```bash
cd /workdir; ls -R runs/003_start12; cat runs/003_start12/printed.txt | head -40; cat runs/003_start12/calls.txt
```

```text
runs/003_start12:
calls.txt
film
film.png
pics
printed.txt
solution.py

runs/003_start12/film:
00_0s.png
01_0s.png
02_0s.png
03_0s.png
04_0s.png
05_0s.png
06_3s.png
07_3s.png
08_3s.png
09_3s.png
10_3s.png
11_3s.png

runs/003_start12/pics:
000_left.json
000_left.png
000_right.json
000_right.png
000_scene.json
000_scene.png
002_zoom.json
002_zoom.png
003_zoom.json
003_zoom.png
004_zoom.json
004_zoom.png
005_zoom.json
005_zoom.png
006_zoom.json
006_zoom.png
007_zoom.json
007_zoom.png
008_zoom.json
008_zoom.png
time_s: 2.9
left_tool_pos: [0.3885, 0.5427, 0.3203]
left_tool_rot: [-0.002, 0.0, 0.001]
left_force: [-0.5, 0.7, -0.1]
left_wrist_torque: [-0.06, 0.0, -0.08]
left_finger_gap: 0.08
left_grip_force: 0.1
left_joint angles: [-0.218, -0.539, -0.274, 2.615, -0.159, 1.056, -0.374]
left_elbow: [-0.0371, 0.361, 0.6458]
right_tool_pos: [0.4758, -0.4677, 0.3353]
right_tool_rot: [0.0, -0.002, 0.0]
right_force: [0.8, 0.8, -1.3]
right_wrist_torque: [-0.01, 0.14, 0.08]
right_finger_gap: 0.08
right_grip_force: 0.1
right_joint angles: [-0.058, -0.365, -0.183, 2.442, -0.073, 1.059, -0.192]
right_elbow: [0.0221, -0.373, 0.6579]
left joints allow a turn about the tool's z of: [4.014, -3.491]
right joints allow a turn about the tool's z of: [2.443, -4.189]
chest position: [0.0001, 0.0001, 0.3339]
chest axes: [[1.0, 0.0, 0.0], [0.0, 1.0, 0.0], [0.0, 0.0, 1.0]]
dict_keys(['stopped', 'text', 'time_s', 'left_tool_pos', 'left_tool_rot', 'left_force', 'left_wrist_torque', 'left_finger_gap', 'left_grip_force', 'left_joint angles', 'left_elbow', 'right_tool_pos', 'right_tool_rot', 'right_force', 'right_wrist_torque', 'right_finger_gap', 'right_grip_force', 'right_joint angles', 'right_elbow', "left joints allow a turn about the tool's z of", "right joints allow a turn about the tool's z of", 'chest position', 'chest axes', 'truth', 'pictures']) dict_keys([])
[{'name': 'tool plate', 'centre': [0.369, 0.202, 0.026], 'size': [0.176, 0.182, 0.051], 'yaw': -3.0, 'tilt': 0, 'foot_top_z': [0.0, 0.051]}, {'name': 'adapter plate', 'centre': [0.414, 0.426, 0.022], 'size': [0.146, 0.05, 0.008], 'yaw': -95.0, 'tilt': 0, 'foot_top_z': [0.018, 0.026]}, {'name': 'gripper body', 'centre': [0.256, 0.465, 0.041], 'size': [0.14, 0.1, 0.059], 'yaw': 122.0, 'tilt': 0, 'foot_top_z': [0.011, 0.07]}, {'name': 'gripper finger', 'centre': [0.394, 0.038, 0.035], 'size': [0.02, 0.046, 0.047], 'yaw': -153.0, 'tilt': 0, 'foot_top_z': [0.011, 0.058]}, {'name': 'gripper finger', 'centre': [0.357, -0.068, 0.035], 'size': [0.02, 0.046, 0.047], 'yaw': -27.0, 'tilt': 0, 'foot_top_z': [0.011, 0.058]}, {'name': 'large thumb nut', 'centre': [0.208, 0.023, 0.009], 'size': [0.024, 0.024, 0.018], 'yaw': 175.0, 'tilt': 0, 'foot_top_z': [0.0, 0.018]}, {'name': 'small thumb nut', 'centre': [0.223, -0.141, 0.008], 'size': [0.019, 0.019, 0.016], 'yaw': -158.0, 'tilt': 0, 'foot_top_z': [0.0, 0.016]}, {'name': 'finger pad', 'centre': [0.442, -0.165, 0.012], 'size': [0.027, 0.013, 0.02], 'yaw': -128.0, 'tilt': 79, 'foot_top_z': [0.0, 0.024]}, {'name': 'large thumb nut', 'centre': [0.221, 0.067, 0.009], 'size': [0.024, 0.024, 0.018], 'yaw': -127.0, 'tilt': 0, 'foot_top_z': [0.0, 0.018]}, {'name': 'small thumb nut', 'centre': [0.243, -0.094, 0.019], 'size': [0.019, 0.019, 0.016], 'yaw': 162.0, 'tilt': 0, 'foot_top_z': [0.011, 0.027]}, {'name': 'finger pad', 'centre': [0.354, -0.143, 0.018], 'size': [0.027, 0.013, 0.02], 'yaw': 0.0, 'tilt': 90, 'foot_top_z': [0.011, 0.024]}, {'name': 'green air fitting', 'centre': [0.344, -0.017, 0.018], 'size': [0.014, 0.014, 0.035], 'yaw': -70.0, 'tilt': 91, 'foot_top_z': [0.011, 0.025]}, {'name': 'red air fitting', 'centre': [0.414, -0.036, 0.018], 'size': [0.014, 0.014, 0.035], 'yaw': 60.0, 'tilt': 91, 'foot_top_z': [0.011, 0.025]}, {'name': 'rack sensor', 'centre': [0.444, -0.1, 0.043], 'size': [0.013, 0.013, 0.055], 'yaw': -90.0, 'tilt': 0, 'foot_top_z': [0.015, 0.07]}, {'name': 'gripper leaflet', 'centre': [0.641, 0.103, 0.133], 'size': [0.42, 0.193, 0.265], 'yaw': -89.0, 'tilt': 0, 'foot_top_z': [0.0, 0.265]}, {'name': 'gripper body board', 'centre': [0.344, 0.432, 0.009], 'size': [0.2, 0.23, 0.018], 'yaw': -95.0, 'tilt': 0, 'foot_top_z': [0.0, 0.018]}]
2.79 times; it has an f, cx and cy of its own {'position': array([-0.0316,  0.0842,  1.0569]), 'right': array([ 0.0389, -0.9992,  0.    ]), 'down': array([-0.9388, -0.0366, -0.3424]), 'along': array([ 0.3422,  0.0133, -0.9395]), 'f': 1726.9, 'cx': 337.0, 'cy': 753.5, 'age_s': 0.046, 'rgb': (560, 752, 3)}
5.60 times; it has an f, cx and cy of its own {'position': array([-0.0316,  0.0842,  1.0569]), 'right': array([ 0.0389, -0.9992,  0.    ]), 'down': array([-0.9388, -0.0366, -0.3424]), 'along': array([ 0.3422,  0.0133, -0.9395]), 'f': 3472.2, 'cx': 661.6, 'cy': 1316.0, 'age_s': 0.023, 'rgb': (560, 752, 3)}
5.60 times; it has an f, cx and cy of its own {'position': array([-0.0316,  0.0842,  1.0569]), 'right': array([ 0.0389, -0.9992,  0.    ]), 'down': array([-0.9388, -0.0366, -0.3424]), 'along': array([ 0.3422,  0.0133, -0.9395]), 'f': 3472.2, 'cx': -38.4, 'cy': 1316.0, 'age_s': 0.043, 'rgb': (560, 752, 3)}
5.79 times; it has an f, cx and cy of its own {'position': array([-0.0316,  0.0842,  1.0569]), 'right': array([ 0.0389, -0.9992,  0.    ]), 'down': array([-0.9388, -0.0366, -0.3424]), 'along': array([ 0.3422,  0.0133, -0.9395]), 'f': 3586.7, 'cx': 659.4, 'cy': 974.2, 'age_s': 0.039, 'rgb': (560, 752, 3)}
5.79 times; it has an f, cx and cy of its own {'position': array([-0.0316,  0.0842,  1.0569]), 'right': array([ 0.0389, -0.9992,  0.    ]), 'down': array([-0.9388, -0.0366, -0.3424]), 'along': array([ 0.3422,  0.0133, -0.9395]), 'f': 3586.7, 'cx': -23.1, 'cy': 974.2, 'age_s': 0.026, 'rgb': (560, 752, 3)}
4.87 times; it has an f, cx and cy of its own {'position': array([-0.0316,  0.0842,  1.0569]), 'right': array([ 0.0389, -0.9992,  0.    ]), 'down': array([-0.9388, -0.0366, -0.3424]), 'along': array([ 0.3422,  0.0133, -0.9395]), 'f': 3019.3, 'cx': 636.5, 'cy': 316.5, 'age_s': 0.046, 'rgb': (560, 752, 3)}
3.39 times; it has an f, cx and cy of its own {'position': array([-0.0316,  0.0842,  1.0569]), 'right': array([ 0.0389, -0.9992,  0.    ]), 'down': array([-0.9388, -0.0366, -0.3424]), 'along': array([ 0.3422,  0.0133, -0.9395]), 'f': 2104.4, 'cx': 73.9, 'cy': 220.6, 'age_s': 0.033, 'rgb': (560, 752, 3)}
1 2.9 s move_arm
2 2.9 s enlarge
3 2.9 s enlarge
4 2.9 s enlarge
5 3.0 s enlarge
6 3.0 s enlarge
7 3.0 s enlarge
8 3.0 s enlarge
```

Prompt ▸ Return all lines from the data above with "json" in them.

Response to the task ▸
000_left.json
000_right.json
000_scene.json
002_zoom.json
003_zoom.json
004_zoom.json
005_zoom.json
006_zoom.json
007_zoom.json
008_zoom.json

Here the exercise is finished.